Dal dicembre 2010 al marzo 2017, La via dei colori ha preso in carico circa 95 processi per reati di maltrattamento (572 cp), abuso dei mezzi di correzione (571), abuso sessuale e pedofilia. 95 processi, non segnalazioni o denunce. Sul sito ministeriale si legge che, per quanto riguarda la scuola dell’infanzia, è previsto un numero minimo di 18 e uno massimo di 26 bambini per classe. Considerando una semplice media ponderale di 22 bambini se ne deduce che nei 95 processi seguiti dalla onlus sono coinvolti, a vario titolo, almeno 2090 alunni. La via dei colori non è l’unica associazione che si occupa di questo e i tribunali in Italia sono tantissimi… Si arriva così a cifre spaventosamente alte da indurre immediatamente a chiedersi cosa in concreto è stato fatto per prevenire ulteriori aggressioni e maltrattamenti, denunce e processi.
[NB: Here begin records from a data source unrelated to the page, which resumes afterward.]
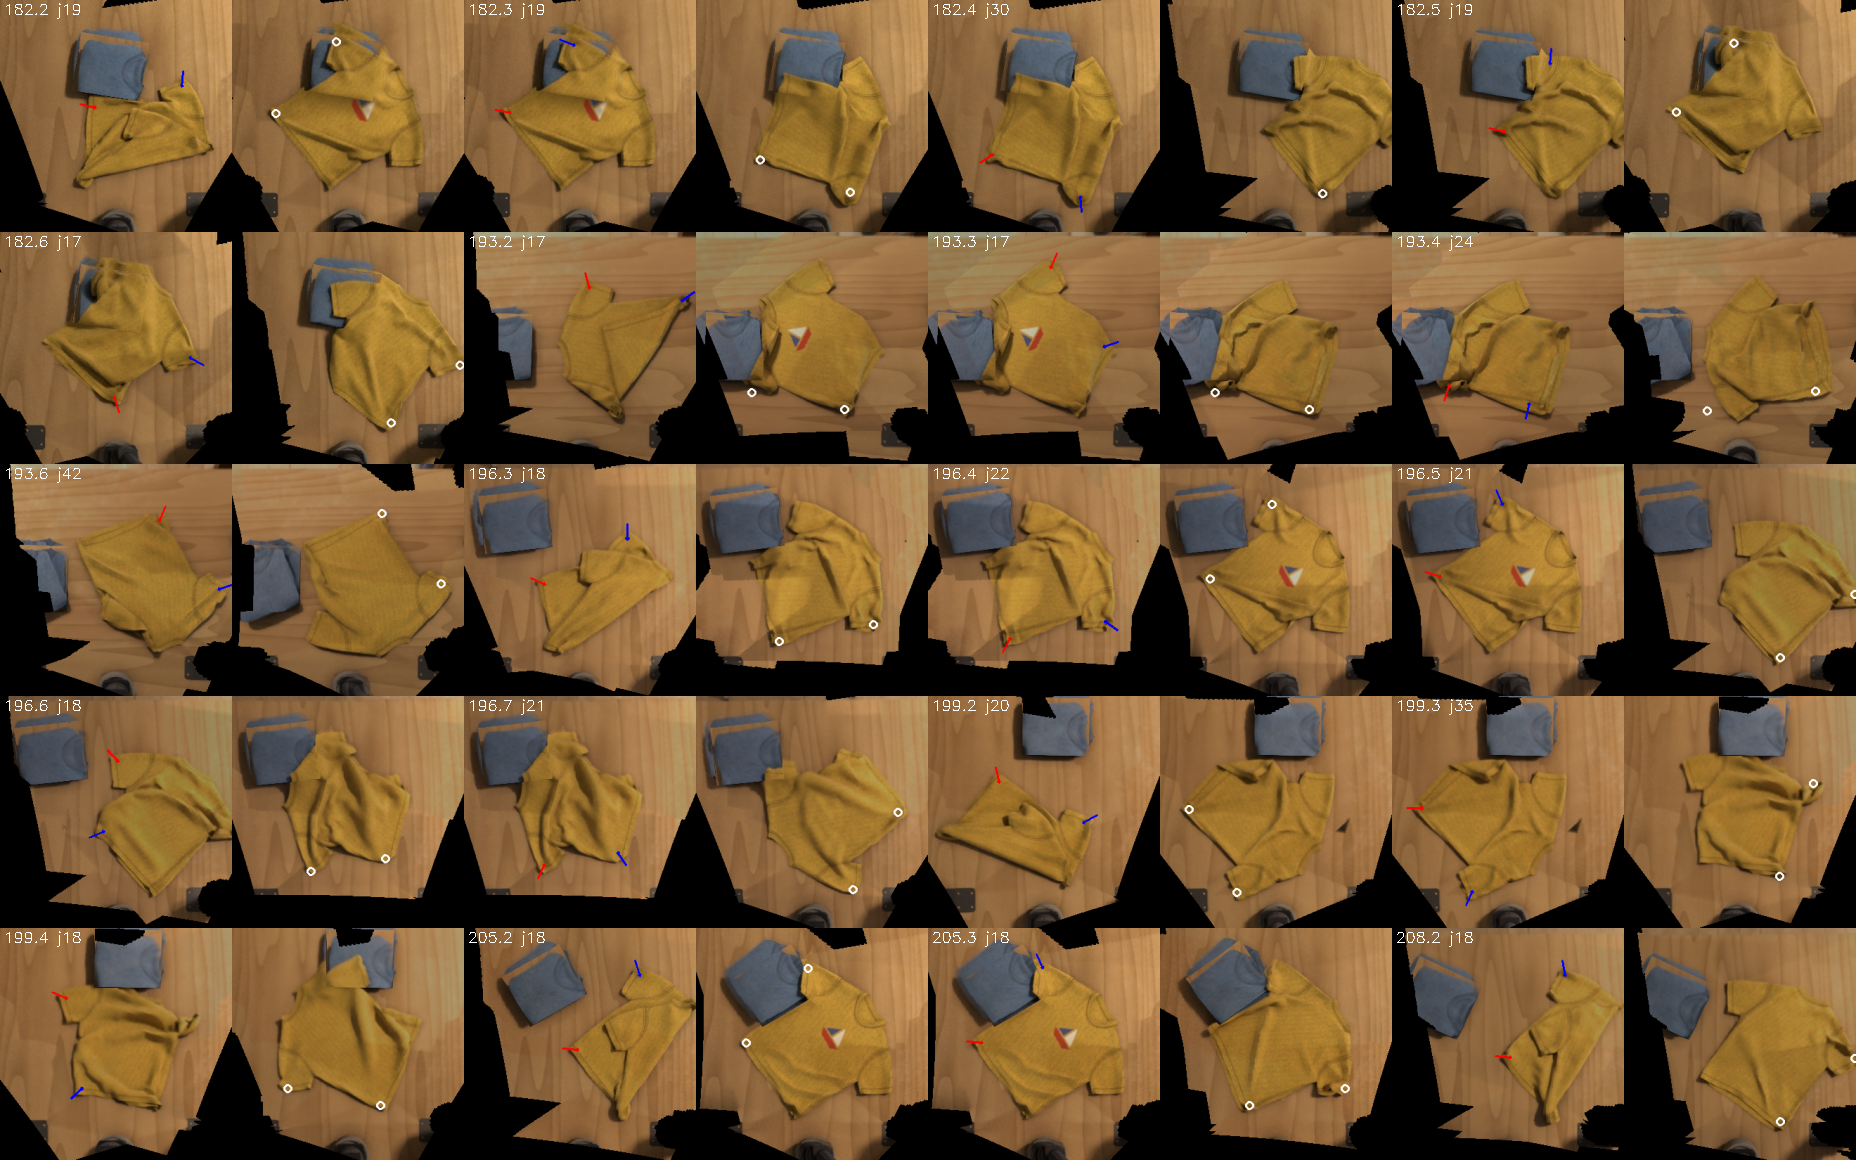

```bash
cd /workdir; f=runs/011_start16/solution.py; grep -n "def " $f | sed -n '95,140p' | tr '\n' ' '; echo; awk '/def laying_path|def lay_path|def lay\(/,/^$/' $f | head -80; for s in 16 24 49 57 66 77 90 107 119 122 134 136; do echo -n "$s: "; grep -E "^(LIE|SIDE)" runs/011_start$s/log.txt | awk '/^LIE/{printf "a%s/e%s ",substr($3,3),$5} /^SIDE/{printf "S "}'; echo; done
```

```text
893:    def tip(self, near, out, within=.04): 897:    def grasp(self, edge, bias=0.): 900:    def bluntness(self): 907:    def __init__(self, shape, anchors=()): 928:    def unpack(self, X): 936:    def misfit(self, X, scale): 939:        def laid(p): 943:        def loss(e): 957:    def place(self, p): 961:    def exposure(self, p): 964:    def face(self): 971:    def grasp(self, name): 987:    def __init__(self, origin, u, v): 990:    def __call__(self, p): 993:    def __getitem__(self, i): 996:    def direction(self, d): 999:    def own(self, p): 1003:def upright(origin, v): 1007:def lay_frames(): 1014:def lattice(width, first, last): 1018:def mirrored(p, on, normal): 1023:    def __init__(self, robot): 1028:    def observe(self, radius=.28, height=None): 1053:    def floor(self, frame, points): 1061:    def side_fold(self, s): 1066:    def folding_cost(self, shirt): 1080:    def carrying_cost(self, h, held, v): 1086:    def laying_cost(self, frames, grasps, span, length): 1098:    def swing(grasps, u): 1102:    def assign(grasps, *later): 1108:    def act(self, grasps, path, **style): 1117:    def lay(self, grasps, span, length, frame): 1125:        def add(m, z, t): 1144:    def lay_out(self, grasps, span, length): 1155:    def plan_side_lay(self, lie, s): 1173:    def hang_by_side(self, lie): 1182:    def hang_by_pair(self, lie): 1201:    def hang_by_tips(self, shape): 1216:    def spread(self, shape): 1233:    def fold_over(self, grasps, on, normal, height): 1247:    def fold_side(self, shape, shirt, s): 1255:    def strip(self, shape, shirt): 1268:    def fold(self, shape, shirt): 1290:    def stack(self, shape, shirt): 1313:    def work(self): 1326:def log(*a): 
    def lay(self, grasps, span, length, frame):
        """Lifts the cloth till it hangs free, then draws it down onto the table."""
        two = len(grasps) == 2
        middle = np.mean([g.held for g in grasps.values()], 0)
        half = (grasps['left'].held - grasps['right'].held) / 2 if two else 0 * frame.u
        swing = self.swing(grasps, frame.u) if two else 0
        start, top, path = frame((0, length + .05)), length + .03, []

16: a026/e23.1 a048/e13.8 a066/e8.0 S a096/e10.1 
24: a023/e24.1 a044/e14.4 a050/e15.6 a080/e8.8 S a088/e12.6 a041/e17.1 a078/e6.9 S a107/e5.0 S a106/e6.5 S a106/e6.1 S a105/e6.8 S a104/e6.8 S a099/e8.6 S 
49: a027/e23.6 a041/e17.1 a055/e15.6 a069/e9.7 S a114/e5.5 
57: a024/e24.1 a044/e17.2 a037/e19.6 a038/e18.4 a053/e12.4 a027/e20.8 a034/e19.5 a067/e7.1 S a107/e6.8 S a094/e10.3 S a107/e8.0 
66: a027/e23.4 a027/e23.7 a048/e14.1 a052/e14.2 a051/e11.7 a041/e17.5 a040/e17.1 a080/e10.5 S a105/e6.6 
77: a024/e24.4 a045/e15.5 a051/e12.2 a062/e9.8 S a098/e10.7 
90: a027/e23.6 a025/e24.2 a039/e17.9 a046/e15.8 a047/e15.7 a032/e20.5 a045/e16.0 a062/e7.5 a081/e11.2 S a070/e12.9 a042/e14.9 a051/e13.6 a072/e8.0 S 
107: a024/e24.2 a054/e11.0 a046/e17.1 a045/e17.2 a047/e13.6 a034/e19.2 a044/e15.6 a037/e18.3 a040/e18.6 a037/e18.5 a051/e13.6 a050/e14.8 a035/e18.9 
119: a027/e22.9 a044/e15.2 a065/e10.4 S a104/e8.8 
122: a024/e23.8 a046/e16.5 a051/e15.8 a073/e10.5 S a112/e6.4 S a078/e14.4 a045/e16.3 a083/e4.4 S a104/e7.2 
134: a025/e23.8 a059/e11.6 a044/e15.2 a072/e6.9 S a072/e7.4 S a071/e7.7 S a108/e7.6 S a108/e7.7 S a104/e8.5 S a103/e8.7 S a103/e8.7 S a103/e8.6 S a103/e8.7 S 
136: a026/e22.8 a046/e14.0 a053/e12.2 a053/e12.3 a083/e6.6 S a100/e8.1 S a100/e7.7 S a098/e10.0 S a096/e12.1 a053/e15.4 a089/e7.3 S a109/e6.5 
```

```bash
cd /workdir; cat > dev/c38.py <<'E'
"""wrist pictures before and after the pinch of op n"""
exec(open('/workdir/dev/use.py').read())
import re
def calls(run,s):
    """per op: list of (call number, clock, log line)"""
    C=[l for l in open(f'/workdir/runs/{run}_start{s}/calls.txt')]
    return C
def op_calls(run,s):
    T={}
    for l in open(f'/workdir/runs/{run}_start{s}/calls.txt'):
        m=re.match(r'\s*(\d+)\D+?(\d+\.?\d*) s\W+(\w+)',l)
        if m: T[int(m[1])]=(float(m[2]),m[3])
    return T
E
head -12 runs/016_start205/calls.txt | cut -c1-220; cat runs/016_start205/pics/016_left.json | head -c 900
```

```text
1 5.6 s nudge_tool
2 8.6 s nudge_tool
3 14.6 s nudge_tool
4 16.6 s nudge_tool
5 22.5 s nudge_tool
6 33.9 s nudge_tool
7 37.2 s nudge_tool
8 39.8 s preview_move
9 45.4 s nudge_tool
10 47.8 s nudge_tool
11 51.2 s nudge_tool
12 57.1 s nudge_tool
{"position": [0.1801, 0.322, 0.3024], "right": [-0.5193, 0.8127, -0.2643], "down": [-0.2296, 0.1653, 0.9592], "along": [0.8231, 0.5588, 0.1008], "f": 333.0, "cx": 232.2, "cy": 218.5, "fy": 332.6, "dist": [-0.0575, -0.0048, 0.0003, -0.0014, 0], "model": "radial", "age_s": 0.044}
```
Sembra impossibile reperire, forse perché non esiste, un dossier, un report ufficiale, un’indagine conoscitiva istituzionale sulla situazione scolastica italiana, o meglio sulle qualifiche degli insegnanti, sulle procedure di valutazione, se ce ne sono, e sui dati relativi ai maltrattamenti e agli abusi ma soprattutto sulle conseguenze a lungo termine. Sulle innocenti vittime certo ma anche su chi le ha generate. Che fine fanno questi insegnanti?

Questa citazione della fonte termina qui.